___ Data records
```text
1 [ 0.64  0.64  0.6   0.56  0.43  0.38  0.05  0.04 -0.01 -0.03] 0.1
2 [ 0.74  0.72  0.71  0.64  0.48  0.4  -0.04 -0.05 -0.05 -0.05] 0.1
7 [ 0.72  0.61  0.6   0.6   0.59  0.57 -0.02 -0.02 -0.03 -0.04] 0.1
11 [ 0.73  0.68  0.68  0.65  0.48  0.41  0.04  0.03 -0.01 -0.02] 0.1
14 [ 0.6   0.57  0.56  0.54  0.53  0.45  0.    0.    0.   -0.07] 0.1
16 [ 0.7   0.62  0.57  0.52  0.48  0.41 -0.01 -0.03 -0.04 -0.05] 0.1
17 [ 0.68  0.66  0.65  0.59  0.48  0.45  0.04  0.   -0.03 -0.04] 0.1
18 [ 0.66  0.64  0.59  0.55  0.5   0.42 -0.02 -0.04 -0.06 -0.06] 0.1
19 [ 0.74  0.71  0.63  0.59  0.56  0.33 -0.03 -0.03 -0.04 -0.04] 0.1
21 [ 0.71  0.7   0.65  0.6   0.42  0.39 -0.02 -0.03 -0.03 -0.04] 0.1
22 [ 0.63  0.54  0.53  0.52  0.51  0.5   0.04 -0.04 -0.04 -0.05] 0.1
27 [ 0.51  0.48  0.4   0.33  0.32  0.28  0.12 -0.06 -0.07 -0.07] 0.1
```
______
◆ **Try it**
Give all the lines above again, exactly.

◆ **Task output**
```text
1 [ 0.64  0.64  0.6   0.56  0.43  0.38  0.05  0.04 -0.01 -0.03] 0.1
2 [ 0.74  0.72  0.71  0.64  0.48  0.4  -0.04 -0.05 -0.05 -0.05] 0.1
7 [ 0.72  0.61  0.6   0.6   0.59  0.57 -0.02 -0.02 -0.03 -0.04] 0.1
11 [ 0.73  0.68  0.68  0.65  0.48  0.41  0.04  0.03 -0.01 -0.02] 0.1
14 [ 0.6   0.57  0.56  0.54  0.53  0.45  0.    0.    0.   -0.07] 0.1
16 [ 0.7   0.62  0.57  0.52  0.48  0.41 -0.01 -0.03 -0.04 -0.05] 0.1
17 [ 0.68  0.66  0.65  0.59  0.48  0.45  0.04  0.   -0.03 -0.04] 0.1
18 [ 0.66  0.64  0.59  0.55  0.5   0.42 -0.02 -0.04 -0.06 -0.06] 0.1
19 [ 0.74  0.71  0.63  0.59  0.56  0.33 -0.03 -0.03 -0.04 -0.04] 0.1
21 [ 0.71  0.7   0.65  0.6   0.42  0.39 -0.02 -0.03 -0.03 -0.04] 0.1
22 [ 0.63  0.54  0.53  0.52  0.51  0.5   0.04 -0.04 -0.04 -0.05] 0.1
27 [ 0.51  0.48  0.4   0.33  0.32  0.28  0.12 -0.06 -0.07 -0.07] 0.1
```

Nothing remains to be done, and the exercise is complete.